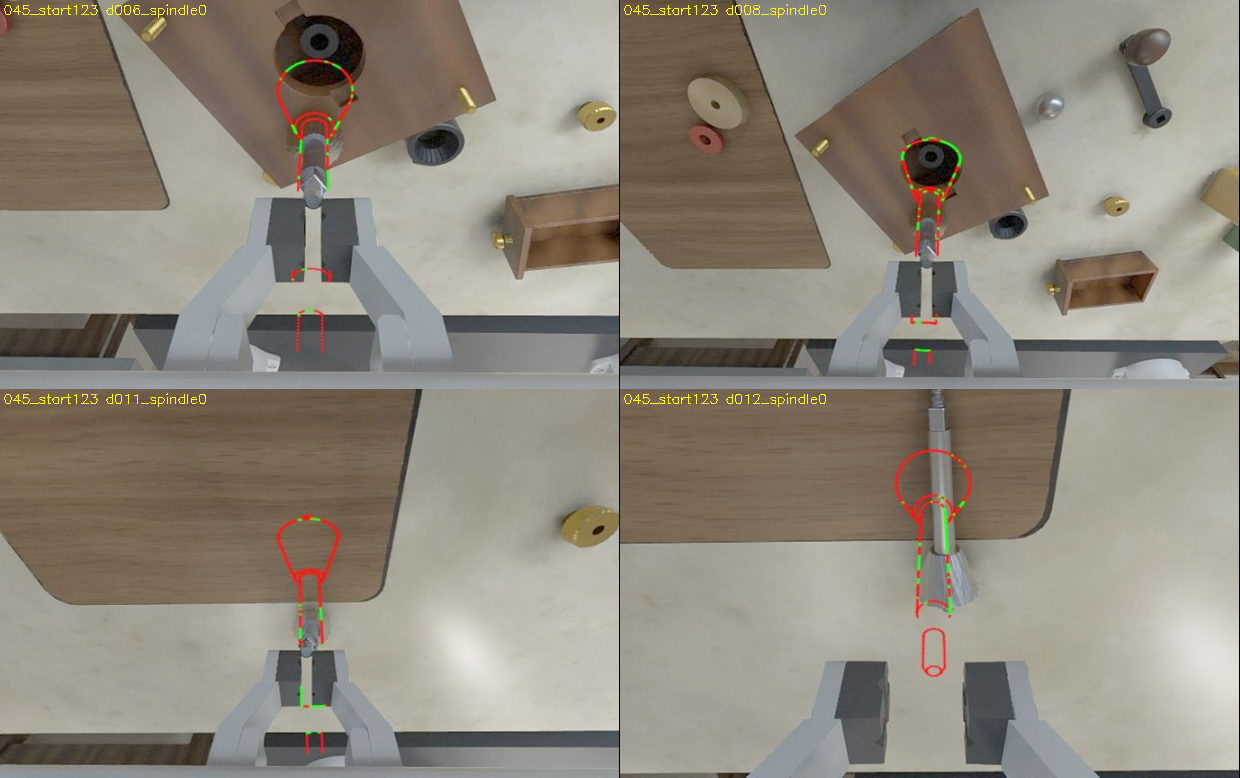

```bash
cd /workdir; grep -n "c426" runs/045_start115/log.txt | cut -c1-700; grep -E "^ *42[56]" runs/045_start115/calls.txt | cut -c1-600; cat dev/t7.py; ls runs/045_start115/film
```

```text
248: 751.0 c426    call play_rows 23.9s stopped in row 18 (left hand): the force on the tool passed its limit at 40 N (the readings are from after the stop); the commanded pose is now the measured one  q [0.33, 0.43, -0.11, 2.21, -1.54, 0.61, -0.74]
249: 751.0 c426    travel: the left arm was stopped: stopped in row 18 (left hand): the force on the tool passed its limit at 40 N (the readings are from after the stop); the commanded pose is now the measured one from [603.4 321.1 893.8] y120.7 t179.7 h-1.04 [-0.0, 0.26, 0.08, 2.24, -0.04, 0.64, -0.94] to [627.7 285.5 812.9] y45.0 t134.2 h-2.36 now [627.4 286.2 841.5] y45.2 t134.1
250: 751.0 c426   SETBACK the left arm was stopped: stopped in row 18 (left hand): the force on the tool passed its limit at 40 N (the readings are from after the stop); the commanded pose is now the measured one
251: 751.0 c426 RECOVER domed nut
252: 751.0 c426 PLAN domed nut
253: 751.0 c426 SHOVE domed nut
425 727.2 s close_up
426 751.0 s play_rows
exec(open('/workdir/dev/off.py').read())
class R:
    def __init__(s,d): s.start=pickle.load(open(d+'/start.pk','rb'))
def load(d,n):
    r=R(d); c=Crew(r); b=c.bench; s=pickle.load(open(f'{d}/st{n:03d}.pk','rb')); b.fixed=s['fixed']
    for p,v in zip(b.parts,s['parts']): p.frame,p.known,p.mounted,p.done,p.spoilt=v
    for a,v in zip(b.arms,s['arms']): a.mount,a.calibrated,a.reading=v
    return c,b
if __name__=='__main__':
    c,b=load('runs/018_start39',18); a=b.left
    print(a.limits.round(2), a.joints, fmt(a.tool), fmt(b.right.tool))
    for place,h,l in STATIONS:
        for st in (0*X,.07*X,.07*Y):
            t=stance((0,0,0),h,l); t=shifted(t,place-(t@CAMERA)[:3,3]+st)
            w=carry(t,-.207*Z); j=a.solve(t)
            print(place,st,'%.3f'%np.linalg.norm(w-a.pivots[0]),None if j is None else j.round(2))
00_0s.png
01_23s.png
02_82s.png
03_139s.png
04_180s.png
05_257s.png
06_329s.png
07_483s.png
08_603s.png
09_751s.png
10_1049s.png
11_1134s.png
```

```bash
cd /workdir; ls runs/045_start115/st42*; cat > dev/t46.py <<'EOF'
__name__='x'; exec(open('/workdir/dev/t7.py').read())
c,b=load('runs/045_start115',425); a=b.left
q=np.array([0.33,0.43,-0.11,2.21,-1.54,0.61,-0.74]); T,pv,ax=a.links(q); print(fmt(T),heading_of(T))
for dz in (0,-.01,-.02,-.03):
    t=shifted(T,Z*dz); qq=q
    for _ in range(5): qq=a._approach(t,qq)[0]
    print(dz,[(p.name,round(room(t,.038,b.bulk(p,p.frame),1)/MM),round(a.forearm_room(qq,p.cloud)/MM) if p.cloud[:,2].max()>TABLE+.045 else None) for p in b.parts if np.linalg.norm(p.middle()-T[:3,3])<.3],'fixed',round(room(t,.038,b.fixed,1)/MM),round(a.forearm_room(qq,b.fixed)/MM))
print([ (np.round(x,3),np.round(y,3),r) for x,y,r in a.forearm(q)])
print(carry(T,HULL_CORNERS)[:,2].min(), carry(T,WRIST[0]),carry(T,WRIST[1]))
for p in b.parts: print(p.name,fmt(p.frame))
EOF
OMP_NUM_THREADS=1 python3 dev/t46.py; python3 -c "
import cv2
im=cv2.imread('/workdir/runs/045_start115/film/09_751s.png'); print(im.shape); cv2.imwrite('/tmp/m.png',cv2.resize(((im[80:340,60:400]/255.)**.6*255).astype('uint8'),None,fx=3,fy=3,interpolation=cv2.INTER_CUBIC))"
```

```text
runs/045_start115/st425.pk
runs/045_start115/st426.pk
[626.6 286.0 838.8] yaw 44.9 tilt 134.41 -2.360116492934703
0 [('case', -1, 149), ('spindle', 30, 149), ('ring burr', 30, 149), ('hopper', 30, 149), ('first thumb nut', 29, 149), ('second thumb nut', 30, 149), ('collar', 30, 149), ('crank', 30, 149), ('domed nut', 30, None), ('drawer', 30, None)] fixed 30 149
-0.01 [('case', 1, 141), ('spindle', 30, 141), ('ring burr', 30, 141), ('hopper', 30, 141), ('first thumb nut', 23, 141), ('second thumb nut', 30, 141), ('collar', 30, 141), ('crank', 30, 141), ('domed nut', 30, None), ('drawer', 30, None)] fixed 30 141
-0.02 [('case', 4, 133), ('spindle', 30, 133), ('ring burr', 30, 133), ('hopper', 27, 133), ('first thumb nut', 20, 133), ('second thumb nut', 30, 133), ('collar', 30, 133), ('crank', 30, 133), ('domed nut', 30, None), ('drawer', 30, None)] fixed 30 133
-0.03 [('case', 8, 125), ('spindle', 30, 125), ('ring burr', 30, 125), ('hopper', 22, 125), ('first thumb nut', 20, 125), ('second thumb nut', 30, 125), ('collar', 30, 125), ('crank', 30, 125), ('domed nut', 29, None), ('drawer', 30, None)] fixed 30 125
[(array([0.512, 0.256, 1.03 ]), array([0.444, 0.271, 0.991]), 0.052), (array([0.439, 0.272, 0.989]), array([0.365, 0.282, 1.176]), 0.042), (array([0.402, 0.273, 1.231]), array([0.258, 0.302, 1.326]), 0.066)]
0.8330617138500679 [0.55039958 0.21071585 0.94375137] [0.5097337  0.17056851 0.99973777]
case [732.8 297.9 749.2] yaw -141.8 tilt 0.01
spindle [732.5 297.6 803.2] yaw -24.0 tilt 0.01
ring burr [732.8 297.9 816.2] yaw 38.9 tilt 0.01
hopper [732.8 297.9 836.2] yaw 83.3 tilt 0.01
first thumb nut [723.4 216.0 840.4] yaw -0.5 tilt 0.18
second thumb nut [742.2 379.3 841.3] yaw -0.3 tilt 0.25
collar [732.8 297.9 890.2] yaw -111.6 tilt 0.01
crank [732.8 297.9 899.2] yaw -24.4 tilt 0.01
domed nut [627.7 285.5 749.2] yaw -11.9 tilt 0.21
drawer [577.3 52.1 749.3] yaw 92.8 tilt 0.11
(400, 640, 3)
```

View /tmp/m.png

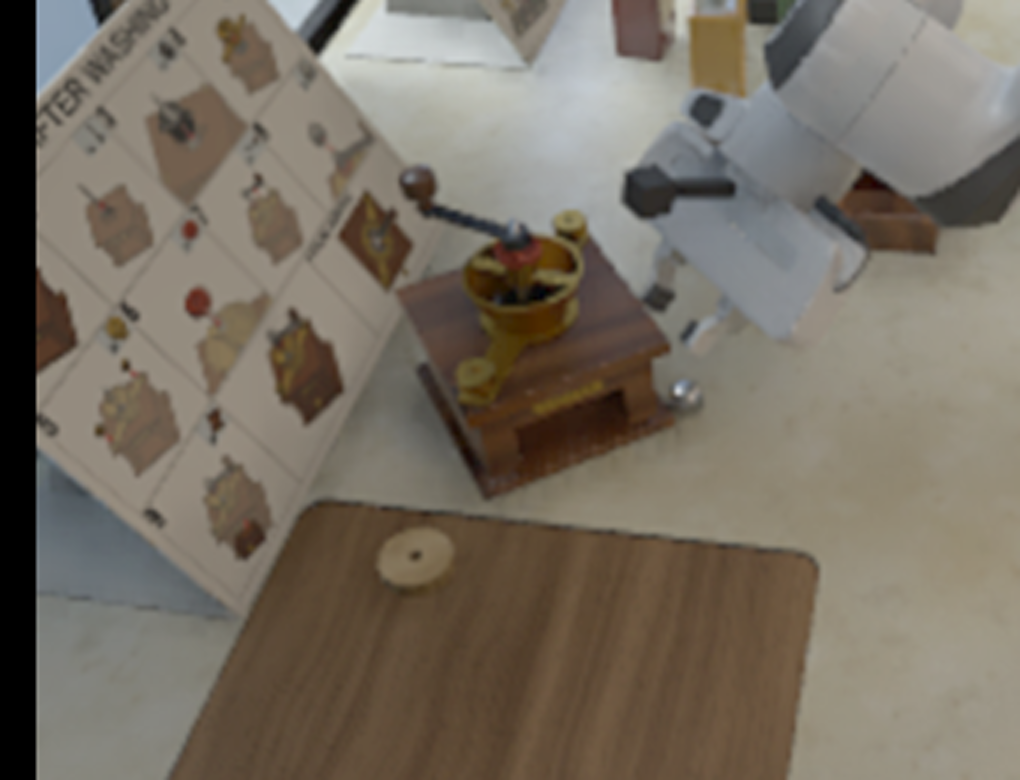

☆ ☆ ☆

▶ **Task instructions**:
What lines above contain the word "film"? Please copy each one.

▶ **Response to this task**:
cd /workdir; grep -n "c426" runs/045_start115/log.txt | cut -c1-700; grep -E "^ *42[56]" runs/045_start115/calls.txt | cut -c1-600; cat dev/t7.py; ls runs/045_start115/film
im=cv2.imread('/workdir/runs/045_start115/film/09_751s.png'); print(im.shape); cv2.imwrite('/tmp/m.png',cv2.resize(((im[80:340,60:400]/255.)**.6*255).astype('uint8'),None,fx=3,fy=3,interpolation=cv2.INTER_CUBIC))"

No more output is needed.